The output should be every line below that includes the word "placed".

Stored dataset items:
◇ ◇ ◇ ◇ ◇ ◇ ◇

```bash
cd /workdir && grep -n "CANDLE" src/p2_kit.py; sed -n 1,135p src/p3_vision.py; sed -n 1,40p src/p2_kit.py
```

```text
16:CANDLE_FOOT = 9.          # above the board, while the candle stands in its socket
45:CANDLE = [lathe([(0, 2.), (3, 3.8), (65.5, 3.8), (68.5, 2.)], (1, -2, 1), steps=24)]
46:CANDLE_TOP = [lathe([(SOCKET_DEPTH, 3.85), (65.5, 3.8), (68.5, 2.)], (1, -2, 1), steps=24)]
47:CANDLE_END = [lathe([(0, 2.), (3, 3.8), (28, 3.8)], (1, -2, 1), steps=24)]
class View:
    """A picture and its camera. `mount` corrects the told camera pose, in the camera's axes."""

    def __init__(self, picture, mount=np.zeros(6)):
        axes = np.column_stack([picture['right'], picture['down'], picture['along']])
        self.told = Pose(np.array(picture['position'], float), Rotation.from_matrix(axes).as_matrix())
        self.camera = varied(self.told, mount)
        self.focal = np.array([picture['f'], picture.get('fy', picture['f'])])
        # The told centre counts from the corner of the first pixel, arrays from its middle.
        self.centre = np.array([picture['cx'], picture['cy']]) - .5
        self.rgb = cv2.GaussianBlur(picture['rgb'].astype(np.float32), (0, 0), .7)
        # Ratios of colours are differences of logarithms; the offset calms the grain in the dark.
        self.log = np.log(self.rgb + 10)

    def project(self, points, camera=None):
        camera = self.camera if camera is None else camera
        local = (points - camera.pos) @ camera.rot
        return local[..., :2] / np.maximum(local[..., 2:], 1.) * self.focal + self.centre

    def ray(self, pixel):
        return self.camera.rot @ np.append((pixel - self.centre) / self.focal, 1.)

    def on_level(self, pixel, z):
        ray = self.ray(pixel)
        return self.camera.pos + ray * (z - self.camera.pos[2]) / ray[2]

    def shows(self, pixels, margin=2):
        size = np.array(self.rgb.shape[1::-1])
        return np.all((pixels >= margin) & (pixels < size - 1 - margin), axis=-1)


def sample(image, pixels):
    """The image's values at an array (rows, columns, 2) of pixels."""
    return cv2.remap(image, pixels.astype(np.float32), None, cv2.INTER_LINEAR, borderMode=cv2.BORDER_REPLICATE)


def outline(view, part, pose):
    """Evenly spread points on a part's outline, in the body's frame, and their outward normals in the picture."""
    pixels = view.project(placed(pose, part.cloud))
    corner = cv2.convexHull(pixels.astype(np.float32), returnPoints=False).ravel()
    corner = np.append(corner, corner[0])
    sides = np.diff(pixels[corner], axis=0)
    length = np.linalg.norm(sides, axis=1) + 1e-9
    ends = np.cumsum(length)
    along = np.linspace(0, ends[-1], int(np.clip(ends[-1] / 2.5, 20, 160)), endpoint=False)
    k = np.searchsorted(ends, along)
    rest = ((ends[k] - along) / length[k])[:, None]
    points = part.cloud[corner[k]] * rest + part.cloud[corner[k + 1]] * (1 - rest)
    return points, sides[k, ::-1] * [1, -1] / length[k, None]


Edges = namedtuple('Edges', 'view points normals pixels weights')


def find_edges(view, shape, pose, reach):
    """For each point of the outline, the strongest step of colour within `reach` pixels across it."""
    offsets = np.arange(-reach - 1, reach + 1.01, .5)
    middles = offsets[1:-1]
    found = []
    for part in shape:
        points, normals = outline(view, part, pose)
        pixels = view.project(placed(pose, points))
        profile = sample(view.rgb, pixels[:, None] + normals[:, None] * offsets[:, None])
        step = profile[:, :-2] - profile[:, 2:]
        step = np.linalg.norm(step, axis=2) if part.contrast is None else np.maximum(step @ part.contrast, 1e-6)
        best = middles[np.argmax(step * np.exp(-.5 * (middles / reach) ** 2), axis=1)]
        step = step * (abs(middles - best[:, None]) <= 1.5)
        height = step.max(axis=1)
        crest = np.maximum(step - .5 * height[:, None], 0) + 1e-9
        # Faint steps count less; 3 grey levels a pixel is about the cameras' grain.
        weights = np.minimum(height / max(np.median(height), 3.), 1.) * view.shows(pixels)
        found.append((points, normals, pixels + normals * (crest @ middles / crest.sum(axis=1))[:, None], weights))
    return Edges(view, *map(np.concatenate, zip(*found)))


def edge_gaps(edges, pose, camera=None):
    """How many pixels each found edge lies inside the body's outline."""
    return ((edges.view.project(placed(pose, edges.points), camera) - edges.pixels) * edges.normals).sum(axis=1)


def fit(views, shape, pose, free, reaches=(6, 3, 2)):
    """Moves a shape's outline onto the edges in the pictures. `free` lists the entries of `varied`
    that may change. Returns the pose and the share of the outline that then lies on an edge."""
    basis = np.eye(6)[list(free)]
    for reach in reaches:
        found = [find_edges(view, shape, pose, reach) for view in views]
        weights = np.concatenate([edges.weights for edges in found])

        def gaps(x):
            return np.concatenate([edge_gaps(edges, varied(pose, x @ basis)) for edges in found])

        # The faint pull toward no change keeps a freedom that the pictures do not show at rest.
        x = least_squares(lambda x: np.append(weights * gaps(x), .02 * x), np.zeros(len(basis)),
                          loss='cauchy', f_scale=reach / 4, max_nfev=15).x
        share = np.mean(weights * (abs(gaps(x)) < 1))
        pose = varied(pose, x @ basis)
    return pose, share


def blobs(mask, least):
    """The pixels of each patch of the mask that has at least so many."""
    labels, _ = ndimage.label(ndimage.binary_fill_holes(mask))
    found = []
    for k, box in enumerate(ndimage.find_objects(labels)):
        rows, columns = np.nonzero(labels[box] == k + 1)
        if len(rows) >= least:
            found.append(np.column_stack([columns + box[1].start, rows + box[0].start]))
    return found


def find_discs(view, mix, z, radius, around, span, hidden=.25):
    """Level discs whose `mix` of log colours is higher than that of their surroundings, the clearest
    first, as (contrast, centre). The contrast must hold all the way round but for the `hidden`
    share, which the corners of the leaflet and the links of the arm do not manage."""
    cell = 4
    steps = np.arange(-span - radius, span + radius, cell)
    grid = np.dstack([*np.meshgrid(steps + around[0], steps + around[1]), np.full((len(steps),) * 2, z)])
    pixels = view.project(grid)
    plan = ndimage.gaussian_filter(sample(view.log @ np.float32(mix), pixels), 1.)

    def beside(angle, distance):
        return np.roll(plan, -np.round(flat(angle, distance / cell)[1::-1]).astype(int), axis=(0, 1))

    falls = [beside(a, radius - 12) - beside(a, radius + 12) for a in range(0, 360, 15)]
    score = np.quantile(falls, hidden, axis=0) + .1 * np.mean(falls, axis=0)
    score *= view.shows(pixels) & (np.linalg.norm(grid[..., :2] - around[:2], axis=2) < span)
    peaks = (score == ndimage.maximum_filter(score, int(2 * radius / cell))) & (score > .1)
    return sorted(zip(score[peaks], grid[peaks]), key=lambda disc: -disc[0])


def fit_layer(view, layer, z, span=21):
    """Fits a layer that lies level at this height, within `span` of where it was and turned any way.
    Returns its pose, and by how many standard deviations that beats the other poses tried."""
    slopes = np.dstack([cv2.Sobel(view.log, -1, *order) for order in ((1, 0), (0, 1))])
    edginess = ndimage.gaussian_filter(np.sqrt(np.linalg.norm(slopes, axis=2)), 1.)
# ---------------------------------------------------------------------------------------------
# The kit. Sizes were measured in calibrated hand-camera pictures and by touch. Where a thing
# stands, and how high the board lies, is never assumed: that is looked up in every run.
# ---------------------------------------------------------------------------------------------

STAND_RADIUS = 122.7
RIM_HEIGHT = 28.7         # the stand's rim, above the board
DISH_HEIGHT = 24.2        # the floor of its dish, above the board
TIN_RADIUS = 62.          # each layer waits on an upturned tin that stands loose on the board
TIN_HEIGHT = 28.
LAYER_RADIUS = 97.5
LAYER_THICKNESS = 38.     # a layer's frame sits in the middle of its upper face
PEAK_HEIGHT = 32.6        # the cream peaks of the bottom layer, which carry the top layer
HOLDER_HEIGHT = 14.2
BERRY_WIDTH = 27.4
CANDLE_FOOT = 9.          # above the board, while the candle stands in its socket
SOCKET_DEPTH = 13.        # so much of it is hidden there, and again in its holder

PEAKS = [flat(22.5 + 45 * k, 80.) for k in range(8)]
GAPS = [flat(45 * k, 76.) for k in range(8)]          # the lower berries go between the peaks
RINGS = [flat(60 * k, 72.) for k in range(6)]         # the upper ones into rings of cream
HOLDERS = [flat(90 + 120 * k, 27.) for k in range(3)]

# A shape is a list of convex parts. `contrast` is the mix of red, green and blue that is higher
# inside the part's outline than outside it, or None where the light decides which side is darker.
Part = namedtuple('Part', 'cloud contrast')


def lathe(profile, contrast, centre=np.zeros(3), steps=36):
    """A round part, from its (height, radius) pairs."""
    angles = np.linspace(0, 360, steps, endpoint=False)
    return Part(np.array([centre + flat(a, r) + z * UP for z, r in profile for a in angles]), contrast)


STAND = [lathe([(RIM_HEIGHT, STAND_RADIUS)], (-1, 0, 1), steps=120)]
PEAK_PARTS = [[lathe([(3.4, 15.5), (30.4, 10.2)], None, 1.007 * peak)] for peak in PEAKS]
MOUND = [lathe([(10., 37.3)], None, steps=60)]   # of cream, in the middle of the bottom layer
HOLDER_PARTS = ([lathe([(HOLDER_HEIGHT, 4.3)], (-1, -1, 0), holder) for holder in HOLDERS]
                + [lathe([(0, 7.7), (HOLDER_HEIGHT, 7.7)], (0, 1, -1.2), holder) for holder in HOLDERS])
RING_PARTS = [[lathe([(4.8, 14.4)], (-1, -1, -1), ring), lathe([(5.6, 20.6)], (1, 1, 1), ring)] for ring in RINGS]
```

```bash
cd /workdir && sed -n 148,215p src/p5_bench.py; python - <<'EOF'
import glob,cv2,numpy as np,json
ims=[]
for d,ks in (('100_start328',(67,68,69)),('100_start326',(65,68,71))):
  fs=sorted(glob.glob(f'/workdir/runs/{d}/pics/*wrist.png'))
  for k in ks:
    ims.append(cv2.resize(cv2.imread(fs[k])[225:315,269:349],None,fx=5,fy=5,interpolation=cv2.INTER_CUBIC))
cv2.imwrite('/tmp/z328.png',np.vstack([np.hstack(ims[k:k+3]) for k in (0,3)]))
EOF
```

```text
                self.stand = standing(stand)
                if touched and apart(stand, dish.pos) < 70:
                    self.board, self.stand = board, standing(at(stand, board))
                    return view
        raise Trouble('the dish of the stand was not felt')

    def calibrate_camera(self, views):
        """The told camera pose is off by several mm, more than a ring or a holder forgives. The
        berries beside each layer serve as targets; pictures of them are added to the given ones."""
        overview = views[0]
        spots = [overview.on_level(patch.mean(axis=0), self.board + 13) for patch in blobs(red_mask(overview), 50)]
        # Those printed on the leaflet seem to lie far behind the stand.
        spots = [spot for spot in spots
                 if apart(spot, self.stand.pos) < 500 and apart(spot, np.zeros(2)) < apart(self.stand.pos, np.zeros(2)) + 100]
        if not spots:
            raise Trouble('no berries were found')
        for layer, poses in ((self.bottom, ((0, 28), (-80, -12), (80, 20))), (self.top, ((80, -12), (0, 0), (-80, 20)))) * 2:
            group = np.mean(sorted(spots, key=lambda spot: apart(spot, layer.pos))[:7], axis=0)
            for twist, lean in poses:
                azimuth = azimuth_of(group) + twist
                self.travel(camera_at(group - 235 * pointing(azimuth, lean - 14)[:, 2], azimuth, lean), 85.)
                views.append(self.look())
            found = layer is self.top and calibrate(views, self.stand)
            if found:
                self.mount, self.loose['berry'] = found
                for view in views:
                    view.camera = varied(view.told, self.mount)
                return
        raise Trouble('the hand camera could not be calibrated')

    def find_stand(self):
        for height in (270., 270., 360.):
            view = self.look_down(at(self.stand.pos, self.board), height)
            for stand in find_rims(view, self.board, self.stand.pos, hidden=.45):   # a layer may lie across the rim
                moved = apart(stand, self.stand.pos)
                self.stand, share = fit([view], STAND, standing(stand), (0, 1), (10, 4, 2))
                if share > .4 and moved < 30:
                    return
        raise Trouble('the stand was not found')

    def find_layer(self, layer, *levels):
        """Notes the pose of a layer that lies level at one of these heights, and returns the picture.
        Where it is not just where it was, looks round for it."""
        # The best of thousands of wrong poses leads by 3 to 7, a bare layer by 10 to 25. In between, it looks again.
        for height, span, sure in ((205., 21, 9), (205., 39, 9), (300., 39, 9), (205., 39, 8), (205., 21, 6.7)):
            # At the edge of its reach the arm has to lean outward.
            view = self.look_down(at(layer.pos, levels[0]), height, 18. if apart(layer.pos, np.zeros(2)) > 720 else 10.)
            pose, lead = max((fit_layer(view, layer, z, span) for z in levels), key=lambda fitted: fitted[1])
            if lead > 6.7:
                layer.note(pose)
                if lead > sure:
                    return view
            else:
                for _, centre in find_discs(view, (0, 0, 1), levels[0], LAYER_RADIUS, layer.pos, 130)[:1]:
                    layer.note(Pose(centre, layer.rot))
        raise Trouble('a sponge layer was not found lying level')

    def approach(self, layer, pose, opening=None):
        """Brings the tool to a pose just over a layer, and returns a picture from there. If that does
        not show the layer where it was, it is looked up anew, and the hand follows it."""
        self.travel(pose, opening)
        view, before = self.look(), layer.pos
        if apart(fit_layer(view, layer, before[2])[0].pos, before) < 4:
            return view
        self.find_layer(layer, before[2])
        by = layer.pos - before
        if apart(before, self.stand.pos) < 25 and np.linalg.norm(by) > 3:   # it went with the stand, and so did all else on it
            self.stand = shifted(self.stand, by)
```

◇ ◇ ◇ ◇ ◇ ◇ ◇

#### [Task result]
    pixels = view.project(placed(pose, part.cloud))
        pixels = view.project(placed(pose, points))
    return ((edges.view.project(placed(pose, edges.points), camera) - edges.pixels) * edges.normals).sum(axis=1)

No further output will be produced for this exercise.